This last is what makes Xander look up from his writing.

He's been asking for the wrong kind of story. Though they should be, slayers aren't found in the realm of tales about clever and resourceful young women. They're problem girls. These, unfortunately, are the stories no one wants to speak of, except in hushed tones, and not in front of a stranger.

Dreams.

Xander waits for a good opening to ask about the conversation he overheard. He suspects one doesn't really exist, so he puts some thought into a way of bringing it up that's least offensive. After a logging truck nearly runs them off the rutted road, they swear weakly in watery-kneed relief. Once they recover themselves, Xander decides to trade on this moment of bonding.

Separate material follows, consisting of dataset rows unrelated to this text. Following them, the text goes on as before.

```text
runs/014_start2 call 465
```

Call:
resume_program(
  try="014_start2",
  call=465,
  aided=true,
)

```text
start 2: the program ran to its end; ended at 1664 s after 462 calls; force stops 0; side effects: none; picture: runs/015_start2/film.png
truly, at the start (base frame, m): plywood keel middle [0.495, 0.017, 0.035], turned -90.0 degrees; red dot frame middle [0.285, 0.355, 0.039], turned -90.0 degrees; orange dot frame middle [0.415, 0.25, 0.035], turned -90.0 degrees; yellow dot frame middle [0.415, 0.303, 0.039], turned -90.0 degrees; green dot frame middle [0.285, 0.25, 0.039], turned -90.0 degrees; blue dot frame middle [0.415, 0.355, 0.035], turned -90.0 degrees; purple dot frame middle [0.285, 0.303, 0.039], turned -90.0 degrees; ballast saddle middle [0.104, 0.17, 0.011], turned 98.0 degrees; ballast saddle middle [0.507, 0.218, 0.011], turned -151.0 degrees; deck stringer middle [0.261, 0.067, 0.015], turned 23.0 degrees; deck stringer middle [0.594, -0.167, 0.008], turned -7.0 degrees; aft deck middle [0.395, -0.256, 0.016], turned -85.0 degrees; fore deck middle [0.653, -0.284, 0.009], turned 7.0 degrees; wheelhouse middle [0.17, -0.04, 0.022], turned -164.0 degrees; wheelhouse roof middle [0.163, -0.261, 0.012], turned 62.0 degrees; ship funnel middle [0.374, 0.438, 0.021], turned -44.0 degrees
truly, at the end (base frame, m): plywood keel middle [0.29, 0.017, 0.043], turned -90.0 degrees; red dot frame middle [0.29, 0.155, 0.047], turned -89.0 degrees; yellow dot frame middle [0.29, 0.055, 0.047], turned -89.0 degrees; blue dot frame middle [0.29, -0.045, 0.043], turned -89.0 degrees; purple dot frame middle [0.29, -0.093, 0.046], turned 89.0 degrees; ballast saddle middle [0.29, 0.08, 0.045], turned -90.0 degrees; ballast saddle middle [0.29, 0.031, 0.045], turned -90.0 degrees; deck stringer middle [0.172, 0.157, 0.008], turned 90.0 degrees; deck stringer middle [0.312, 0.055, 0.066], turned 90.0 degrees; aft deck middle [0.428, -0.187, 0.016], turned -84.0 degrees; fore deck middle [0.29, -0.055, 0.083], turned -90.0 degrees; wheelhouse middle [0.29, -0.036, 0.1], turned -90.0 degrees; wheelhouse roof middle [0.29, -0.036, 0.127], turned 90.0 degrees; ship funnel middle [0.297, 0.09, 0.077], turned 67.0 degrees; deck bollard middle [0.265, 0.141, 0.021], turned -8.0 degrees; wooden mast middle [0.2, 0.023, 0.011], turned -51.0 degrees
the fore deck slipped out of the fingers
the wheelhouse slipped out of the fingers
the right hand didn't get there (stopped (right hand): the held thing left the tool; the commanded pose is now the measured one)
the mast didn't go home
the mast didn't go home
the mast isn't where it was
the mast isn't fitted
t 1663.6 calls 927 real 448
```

"Look, I know I'm a stranger here," he begins, in English. "I'm hoping to understand things that aren't how we do them in the States. If I give offense, I beg you --" the local way of saying please "-- overlook it."

Paye inclines his head, but makes no promises.

"Two women were talking as they passed me. About a cousin of someone who is defying the Sande." He thinks he read that this is the secret society that governs the tribal women. The male equivalent is Poro, the unseen force behind much of the power here. If a chief hasn't got the support of the Poro, he's not going to get much accomplished. "They said she's unmarriageable until she does what they say."

"These are not things we can speak of," Paye says, and Xander swiftly apologizes. "These are not things for men to speak of." Less an outsider issue than a male-female issue, then. "The girls must be initiated, just as the boys must. They must take years of instruction. It is how these things are done. That's all I can tell you."

He thinks he gets it. He's heard about customs that mark the passage from girlhood to womanhood. He did his research before he came here. He's heard Willow on the subject, and this is where her Indigenous Peoples Have the Rights to Their Traditions policy runs up against a big, painful stone wall. "Thanks, Paye. That helps me understand. What's the religion of her people?"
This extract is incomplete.